We found a small park between El Salto and Durango yesterday afternoon and we paid fifty pesos to park on the basketball court.  You can’t get any more level than that.  But guess what, we woke up this morning and it was -9C.   Everything covered in heavy frost.  It took the car 40 minutes to warm up.  Thank you Mr. Heater for keeping us nice and warm.   We watched a fantastic movie last night, Source Code, had a wonderful dinner and drinks.  We are now parked back at the truck stop at Leon Guzman just on the East side of Torreon.  After our adventure this morning I wasn’t feeling up to going any further or searching for a new spot.  I am posting this from the convenience store across from the libre on the lousy Torreon – Durango autopista.  More pics to come this week of a great trip home.

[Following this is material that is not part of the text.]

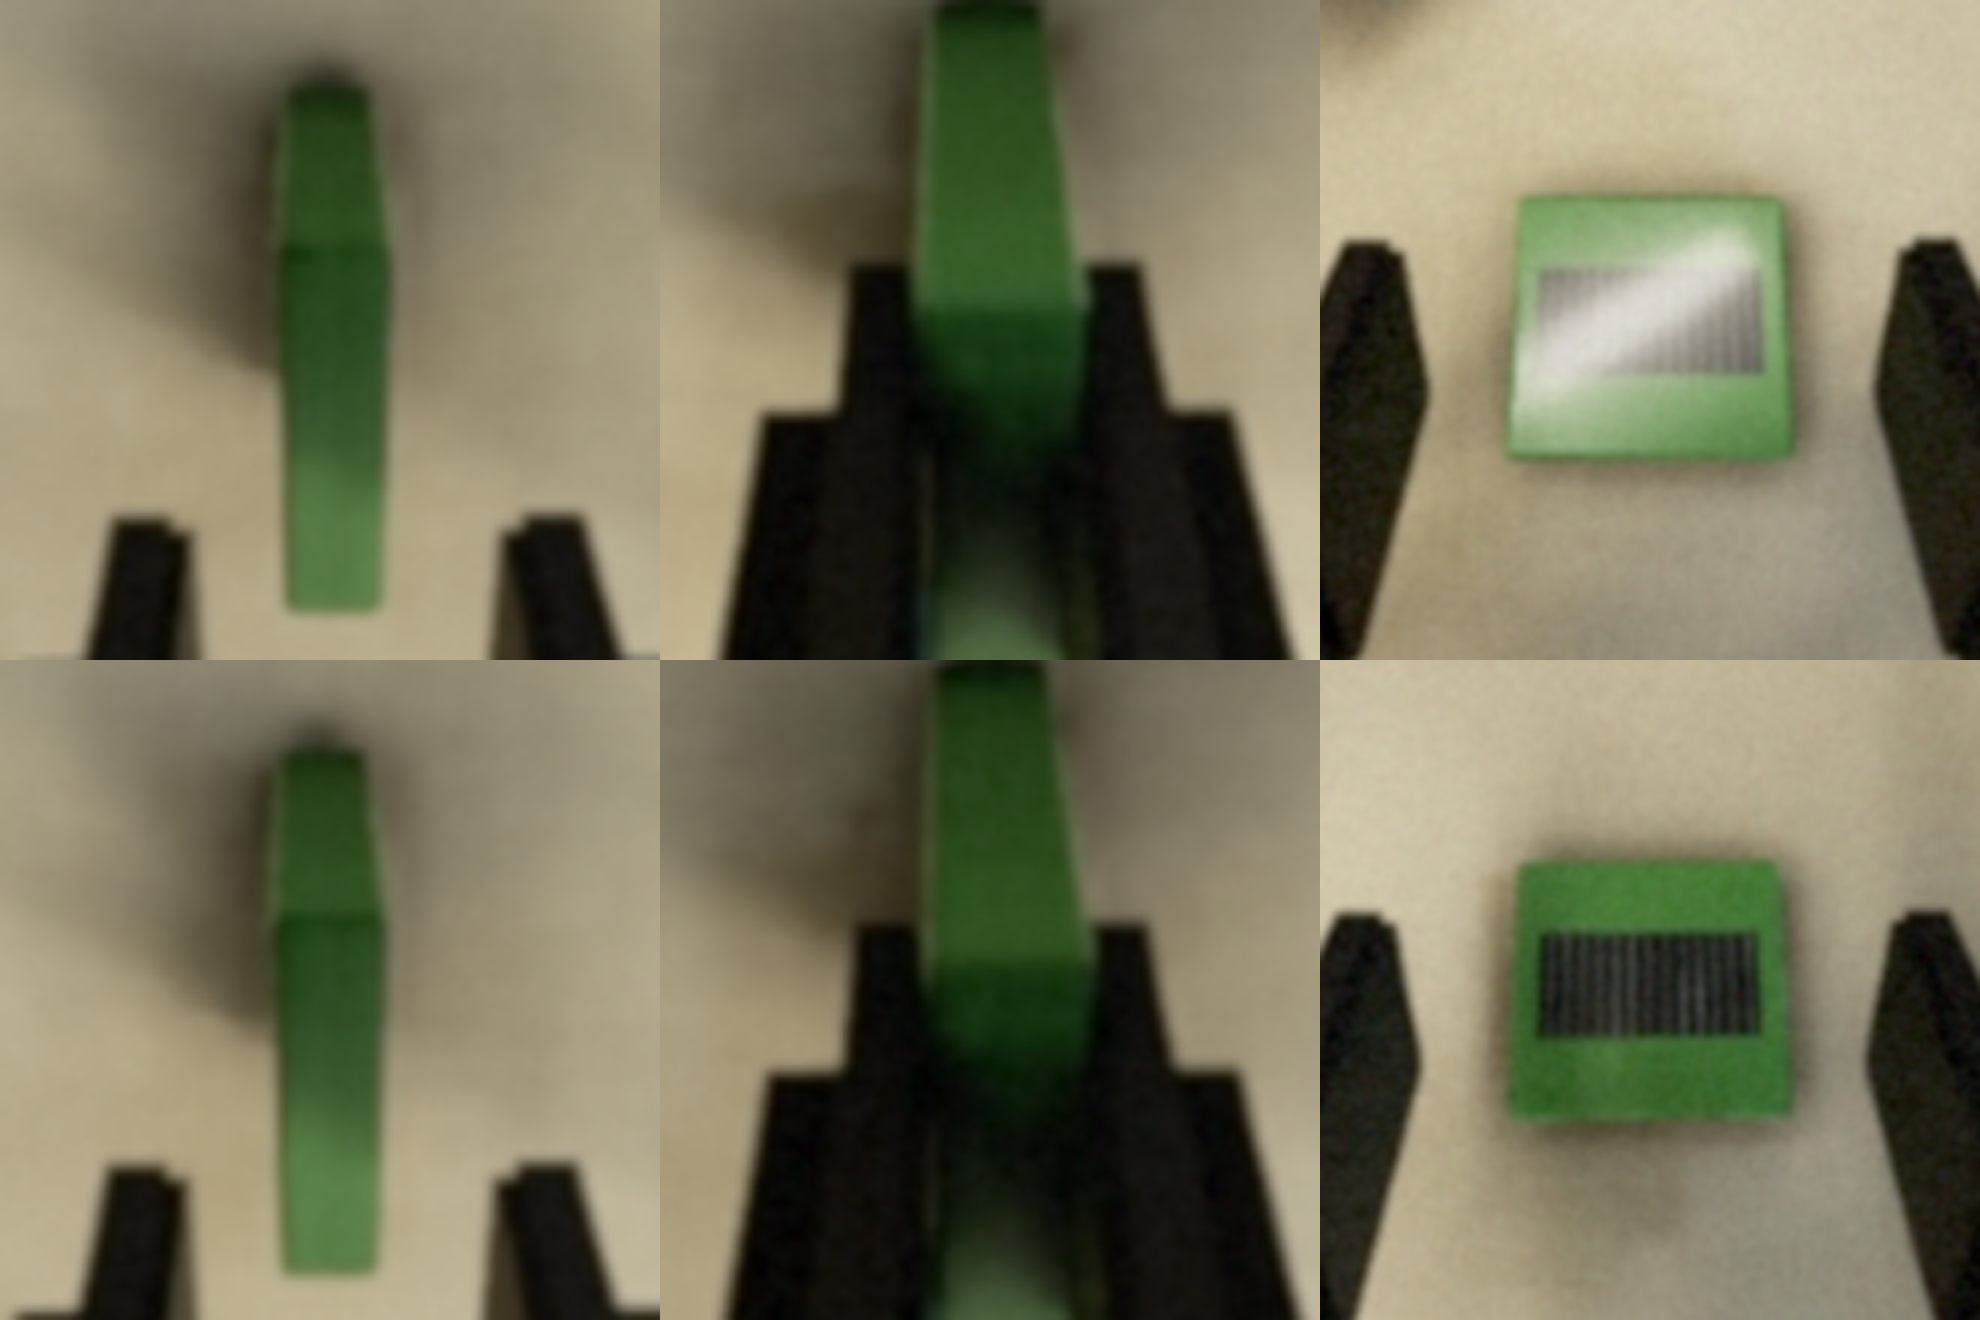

  1. Yikes! So, you made it all the way on that dangerous highway, and then you have a problem in Durango. Go figure! Sorry we missed you here.

  2. thank goodness you are both Ok and the damage not so bad...good luck and safe journey home best wishes les

  3. My husband Eric wonders how the heck the trailer came off the ball. Was the latch not pinned down or was the ball too small. Definitely a catastrophic failure. Good luck on the rest of you journey. Drive safe.

  4. We drove over a tope today.. sign said "Speed Brake Ahead"...... we've seen Speed Hump, and a few other descriptive signs.... but this was a first. Glad you came through this one relatively unscathed.

  5. No wayyyyyyy! That's crazy! So, so so glad all turned out ok and you could carry on. Ahhh topes…… Source Code is a good movie…. Enjoy your evening! Brrrrrr…….

  6. We have all hit those damn things! Luckily you got away with relatively little damage. Don't be in too big a hurry to get home, it is cold!

  7. Thank goodness you are a great team and got it all put together again. When I wished you exciting adventures for 2015 I did not mean that kind. Topes can be real heart stoppers. As Croft said some of us have had a major story to tell after an unfortunate confrontation with a tope but the pain does fade. Vodka helps :)

  8. Glad everything worked out guys. Once you hit a tope you are always looking for them. Even shadows look like topes. We hit a bad one once in Oaxaca and we will never forget it. Luckily there was a handy man RV'er in the campground with a welder and put us back together. Thought the camper was going to fly off the truck. Paula has saved our buns more than once. She is a great copilot!!!